A major challenge for clinical researchers seeking to identify a core neural network underlying auditory hallucinations concerns the pervasive heterogeneity of these experiences. The frequency and duration of auditory hallucinations is highly variable across individuals with schizophrenia: some patients may hear occasional distortions in everyday speech while others report hearing threatening voices and shouting multiple times per day. Moreover, severity of auditory hallucinations can be exacerbated by stressful circumstances and be reduced by treatment with antipsychotic medications. No stand-alone clinical assessment currently exists that probes such heterogeneity of APD capturing symptoms from subtle experiences of hearing murmurs to overt verbal hallucinations, in addition to their persistence in frequency and duration over time. An Auditory Perceptual Trait and State Scale was developed to better capture these aspects of APD heterogeneity (Puvvada et al., 2018). We used this new approach to capture APD in the past week and combined local and long-distance functional connectivity analyses to produce a mediation model that tested the influence of local (within-node) connectivity strength on associations between long-distance (between-node) connectivity and APD.
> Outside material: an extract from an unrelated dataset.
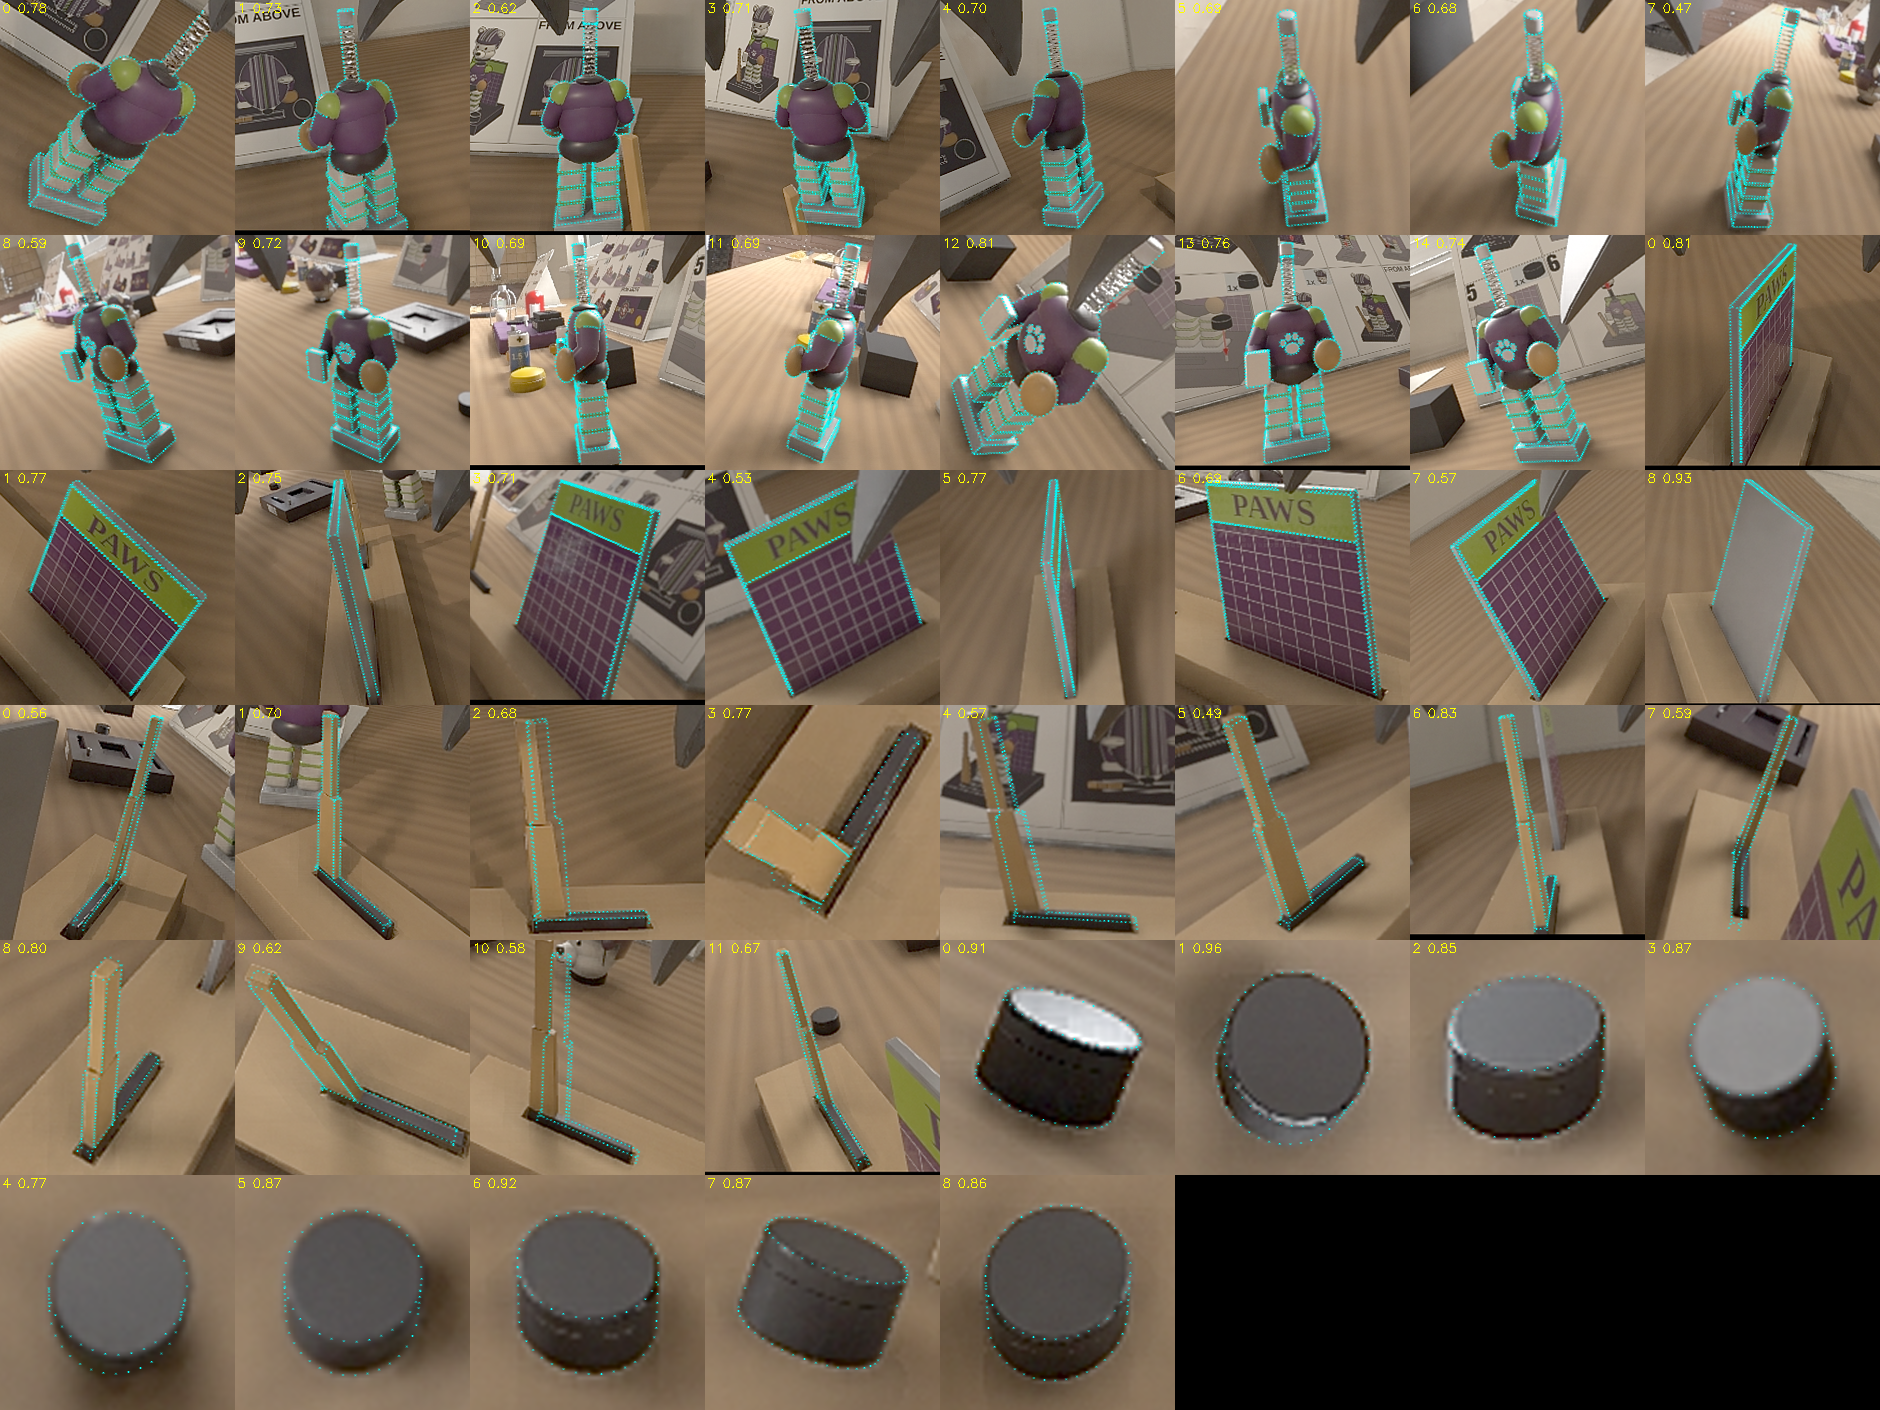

Experimental Materials and Methods

2.1. Participants

N=99 patients with schizophrenia spectrum disorders (SSD), including N=85 patients with schizophrenia and n=14 patients with schizoaffective disorder, were recruited from outpatient clinics of the Maryland Psychiatric Research Center and neighboring outpatient clinics. All SSD patients were taking antipsychotic medications with exception of five who were unmedicated at time of study. Total daily dose was calculated as chlorpromazine equivalent dose.(Woods, 2003) Control participants (N=111) were recruited using local media advertisements and were frequency-matched on age, sex and current smoking status with SSD participants (Table 1). The Structured Clinical Interview for DSM-IV was performed on all participants.(First et al., 2002) Control participants with a current Axis I diagnosis were excluded; controls were also required to have no family history of psychosis in two generations. Exclusion criteria for both groups included history of head trauma with clinical sequelae, major neurological conditions, intellectual disability, and substance abuse or dependence within the past 6 months (except nicotine). Written informed consent was obtained from all participants as approved by the University of Maryland IRB.

Table 1.

Demographic and Clinical Information.

Schizophrenia (n=99) Healthy control (n=111) t or χ2 statistic p-value
Demographic
Age (years) 36.2±13.3 36.7±13.1 −0.27 0.79
Sex (M/F) 71/28 75/36 0.43 0.55
Smoker/Nonsmoker 61/38 69/42 0.01 1.00
Subject Motion
Mean FD 0.097±0.05 0.101±0.05 −0.69 0.49
Clinical & Cognitive
APD score 9.5±11.2 n/a
BPRS score 39.3±12.0 n/a
Processing speeda 59.7±21.1 74.4±16.8 −5.4 < 0.001
Working memorya 17.5±5.6 20.8±4.3 −4.6 < 0.001
UPSA-2b 84.3±22.9 99.9±21.3 −4.5 < 0.001

FD=Framewise Displacement; APSS=Auditory Perception State Scale; BPRS = Brief Psychiatric Rating Scale; UPSA-2 = UCSD Performance-Based Skills Assessment 2;

a

calculation based on data from n = 92 SSD patients, n=99 controls;

b

calculation based on data from n = 81 SSD patients, n=85 controls

2.2. Clinical and Cognitive Assessments

To assess APD in the past week, we calculated total score for the auditory-state subscale of the Auditory Perceptual Trait and State Scale. This self-report scale measures heterogeneous presentation of APD ranging from subtle distortions of sounds as subclinical auditory phenomena to overt psychotic symptoms of hearing voices. Self-reported experiences are rated using 12 items: items 1–8 assess subclinical auditory phenomena and items 9–12 assess overt clinical auditory hallucinations. Each item is rated on a 5-point Likert scale assessing severity by frequency of occurrences in the past week, with “0” indicating no occurrence and “4” indicating high frequency. The total score for the past week was used to evaluate recent APD state. The full scale is available at http://www.mdbrain.org/APTS.pdf and the initial validation studies are now published (Puvvada et al., 2018). The full scale also attempted to capture the “trait” or longitudinally experienced symptoms over one’s lifetime (excluding the past two weeks) by using the same 12 items, although that measure was not used in the current study.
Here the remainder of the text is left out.